Intervention de Cédric Perrin

Réunion du 12 mai 2015 à 21h45
Débat sur les conclusions de la commission d'enquête sur l'organisation et les moyens de la lutte contre les réseaux djihadistes en france et en europe

Photo de Cédric PerrinCédric Perrin :

Monsieur le président, monsieur le ministre, mes chers collègues, le rapport dont nous discutons aujourd’hui porte sur un sujet d’une exceptionnelle gravité, qui n’était peut-être par encore identifiée comme telle au moment de la création de la commission d’enquête en octobre 2014. À cette date, en effet, il était difficile de se douter de l’importance qu’allaient revêtir ces travaux. Même si beaucoup étaient inquiets, peu d’entre nous imaginaient qu’un événement tragique viendrait secouer la France, poussant notre pays à entrer en guerre contre le terrorisme, le fanatisme religieux et l’extrémisme, pour défendre notre démocratie contre les menaces pesant sur nos libertés.

Pourtant, dès le mois de juin 2014, deux sénateurs sonnaient l’alarme et écrivaient qu’il était « indispensable que la représentation nationale soit pleinement informée […] des filières qui permettent le recrutement de ces apprentis djihadistes » et qu’elle puisse mesurer leur influence au sein de nos établissements pénitentiaires. Leur intuition s’est révélée tragiquement bonne ! C’est pourquoi je veux saluer le travail important réalisé par la commission d’enquête, qui présente aujourd’hui un rapport plus précis de la situation et 110 propositions adoptées à l’unanimité, dois-je le rappeler ?

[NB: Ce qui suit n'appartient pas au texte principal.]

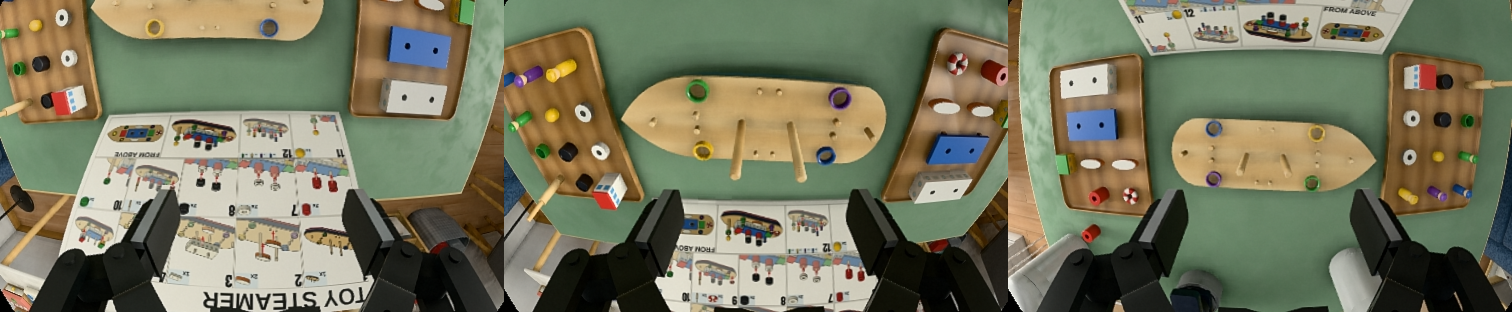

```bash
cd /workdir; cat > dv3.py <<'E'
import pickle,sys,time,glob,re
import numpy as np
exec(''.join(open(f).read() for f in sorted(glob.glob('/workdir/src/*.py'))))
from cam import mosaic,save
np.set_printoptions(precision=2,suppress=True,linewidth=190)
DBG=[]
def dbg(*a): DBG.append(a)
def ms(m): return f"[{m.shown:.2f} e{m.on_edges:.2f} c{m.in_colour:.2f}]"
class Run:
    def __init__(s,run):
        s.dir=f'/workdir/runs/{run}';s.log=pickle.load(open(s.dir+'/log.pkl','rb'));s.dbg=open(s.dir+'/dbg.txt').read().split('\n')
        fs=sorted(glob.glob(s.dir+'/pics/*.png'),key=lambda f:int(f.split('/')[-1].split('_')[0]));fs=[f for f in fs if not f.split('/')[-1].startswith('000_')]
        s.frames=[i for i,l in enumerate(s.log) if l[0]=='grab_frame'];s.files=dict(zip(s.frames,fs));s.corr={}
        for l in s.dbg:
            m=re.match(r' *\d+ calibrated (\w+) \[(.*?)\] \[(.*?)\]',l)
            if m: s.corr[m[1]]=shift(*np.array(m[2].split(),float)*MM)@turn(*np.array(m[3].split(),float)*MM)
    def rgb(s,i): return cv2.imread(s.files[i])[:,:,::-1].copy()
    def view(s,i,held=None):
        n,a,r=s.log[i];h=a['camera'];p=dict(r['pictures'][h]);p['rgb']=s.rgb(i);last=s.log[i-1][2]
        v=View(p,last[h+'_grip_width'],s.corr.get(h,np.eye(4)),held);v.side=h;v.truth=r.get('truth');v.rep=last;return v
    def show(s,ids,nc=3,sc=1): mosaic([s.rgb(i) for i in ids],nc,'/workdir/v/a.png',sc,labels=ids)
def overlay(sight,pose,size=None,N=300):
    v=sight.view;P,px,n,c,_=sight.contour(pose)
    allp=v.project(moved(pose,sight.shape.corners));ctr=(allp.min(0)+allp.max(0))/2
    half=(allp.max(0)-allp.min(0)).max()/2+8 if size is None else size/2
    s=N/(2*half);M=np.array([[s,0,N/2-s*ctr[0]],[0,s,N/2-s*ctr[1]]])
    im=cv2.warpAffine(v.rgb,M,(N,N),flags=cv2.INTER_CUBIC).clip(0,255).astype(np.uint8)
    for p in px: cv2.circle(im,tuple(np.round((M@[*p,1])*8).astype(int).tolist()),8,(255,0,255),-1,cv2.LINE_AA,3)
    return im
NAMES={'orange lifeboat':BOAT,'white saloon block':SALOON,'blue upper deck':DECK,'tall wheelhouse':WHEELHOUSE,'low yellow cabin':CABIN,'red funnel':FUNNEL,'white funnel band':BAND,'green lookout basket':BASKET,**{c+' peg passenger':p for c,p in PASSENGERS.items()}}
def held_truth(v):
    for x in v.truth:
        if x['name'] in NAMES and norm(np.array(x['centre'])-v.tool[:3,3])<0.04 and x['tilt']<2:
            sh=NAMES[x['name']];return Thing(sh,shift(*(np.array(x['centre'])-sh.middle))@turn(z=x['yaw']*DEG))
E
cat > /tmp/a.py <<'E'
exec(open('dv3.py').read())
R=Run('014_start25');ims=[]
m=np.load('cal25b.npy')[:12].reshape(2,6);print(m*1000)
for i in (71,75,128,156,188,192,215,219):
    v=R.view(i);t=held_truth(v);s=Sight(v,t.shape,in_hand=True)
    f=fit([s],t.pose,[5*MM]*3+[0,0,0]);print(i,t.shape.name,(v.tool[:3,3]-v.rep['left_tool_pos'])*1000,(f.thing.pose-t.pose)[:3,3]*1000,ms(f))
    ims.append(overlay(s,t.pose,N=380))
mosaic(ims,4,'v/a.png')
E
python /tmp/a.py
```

Avant d’en venir aux propositions formulées par la commission d’enquête, un chiffre mérite d’être rappelé, celui du nombre de textes législatifs examinés par le Parlement ces dix dernières années. J’ai recensé pas moins de six textes visant à étoffer le cadre pénal ou à donner aux services de police ou de renseignement des moyens d’action plus efficace contre le terrorisme, sans compter les réformes relatives aux services de renseignement.

Nous ne pouvons donc nier la réalité : malgré la qualité de nos services de renseignement et de police, leurs limites, tant humaines que techniques, ont été atteintes. La commission d’enquête l’a d’ailleurs mis en évidence sans détour. Nous devons donc nous mobiliser pour que ces propositions viennent pallier nos difficultés, alors même que le pouvoir d’attraction des organisations terroristes ne cesse d’augmenter. Ces propositions doivent être appliquées avec fermeté, sans se préoccuper des minorités agissantes.

En janvier dernier, dans cet hémicycle, j’affirmais que la démocratie se défendait distraitement. Depuis lors, rien n’a changé dans les comportements. Au contraire, les leçons des événements de janvier semblent déjà oubliées par un certain nombre d’organisations bien pensantes.

Certaines propositions peuvent nous surprendre non pas par leur caractère innovant, mais au contraire par leur bon sens, ce qui nous oblige à nous interroger sur les raisons pour lesquelles elles ne sont pas encore mises en place sur notre territoire. Ainsi, je pense à la proposition n° 110, qui préconise d’enregistrer dans un fichier les personnes condamnées pour des actes de terrorisme, sur le modèle des dispositifs existant en matière d’infractions sexuelles. Un tel fichier, dont l’intérêt est incontestable, n’existe pourtant toujours pas. C’est aussi le cas de la proposition n° 4 sur l’échange d’informations entre les maires et les cellules de veille préfectorales ou encore de la proposition n° 29 sur l’accès aux fichiers de police et de justice pour les services de renseignement. Ces pratiques relèvent à l’évidence du bon sens.

La proposition n° 58, quant à elle, tend à instaurer des contrôles systématiques aux frontières de l’espace Schengen. C’est bien le minimum que l’on puisse mettre en œuvre pour atteindre nos objectifs...

Enfin, je pense surtout à la proposition n° 73, qui préconise l’adoption, « le plus rapidement possible » de la directive européenne sur le PNR, le rapport ajoutant qu’il s’agit là d’un « outil essentiel dans le domaine de la prévention du terrorisme ».

Que de temps perdu depuis l’affaire Merah et le drame qui a frappé l’école juive à Toulouse et les militaires à Montauban en 2012 ! Que de temps perdu depuis qu’un rapport d’information relatif aux premiers systèmes d’exploitation de grande ampleur des données des dossiers passagers, dits PNR, a été examiné à l’Assemblée nationale ! Que de temps perdu, surtout, depuis les attentats du 11 septembre 2001 ! Le PNR voyait alors le jour, et les États-Unis exigeaient de disposer des données relatives aux passagers décollant ou atterrissant sur leur territoire.

Pourtant, par la voix de l’actuel président de la République, l’opposition de l’époque refusait catégoriquement l’hypothèse, et même le débat.